Something About Apples and the Tree They Fell From
Am I interrupting my series on insomnia to interject a Father’s Day post? Yes, yes I am. It’s my janky little blog and I can do what I want with it.
Awhile ago, I briefly mentioned the pontoon boat my dad made out of scrap styrofoam insulation. I asked him if he could find any pics of it and he was able to scrounge up this one. I want to say the platform was an old table top, but I don’t quite remember. Here it is strapped to the car in all of its lake-ready glory.
My parents were missionaries who lived off donations so my sisters and I didn’t have much, but we did know how to have fun with and appreciate what we had. Which might be the best thing you can teach your kids.
Alas, there are no pictures of this, but when my parents lived in the village, my dad made several pieces of furniture ranging from a futon to cabinets. This is impressive enough on its own. But he did it without the aid of power tools. I can’t even imagine. I was too young to remember or appreciate it and was only informed of this feat when the Bear and I bought our first house and I got the furniture making bug. “Oh, yeah, your dad made furniture for our house in the village using hand tools.” WHAT?!
He also has a deep love for digging (ok, I didn’t inherit this, I’m merely attempting to sketch his character). While visiting some new friends on a cross country trip State-side, our host casually mentioned that he needed to dig trenches for an irrigation system. That was all the invitation my dad needed. They spent the next day bonding over manual labor. Also State-side, my parents lived on some land that was slightly sloped in areas and my dad decided that would be an ideal place to dig a cave so he could grow mushrooms. They moved before he got it to a point where growing mushrooms was feasible and I tragically don’t have any pictures of it, but I love that he made himself a literal man cave. Overseas, he noticed some unused land with a stream on it and got permission to clear some of it, dam the stream, and dig a fish pond.
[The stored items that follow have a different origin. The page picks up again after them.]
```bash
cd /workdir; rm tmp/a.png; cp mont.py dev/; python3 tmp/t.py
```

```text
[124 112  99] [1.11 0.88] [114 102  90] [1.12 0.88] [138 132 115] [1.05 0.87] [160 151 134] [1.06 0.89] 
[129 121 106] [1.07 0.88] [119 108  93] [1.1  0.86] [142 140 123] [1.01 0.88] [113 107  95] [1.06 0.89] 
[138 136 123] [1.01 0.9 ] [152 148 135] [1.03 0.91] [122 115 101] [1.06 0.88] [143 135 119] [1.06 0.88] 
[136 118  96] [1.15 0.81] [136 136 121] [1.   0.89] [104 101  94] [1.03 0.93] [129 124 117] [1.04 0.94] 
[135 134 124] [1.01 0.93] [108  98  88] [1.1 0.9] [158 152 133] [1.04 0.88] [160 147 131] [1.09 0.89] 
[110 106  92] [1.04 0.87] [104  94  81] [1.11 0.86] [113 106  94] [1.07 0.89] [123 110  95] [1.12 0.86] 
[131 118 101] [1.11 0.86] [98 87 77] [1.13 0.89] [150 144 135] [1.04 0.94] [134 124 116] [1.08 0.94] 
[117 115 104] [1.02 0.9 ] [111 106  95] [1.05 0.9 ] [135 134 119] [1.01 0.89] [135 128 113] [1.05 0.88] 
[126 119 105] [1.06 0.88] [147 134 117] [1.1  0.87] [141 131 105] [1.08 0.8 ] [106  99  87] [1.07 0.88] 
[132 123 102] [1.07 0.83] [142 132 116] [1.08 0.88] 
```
Just because it brought him joy and meaning to make something useful for someone else. The pics below are from the Christmas that the Bear and I went to visit my parents overseas about a million years ago. Observe, if you will, the Bear and my dad, the fish pond, my dad swinging a machete.
Last but not least, my dad is also an expert gardener (also something I did not inherit). His secret? Compost. When my parents came to visit after we bought our first house, my dad noticed the tragic lack of a compost pile. He couldn’t allow his son-in-law to continue to be deprived of the joy of compost, so he proceeded to build a pile and went so far as to go around to our neighbors with the greenest lawns and ask if he could mow their yards and take the clippings. In Texas. In August. I remember him spending hours tending the various compost piles in our backyard when we lived State-side. My middle sister once asked him what he drove him to do that and he said (ok, not a direct quote, no one remembers that, but this is at least the gist), “When life gets hard and ugly, working on compost reminds me of how we can take things that have been discarded, that no longer have value and turn them into something that nourishes new life.”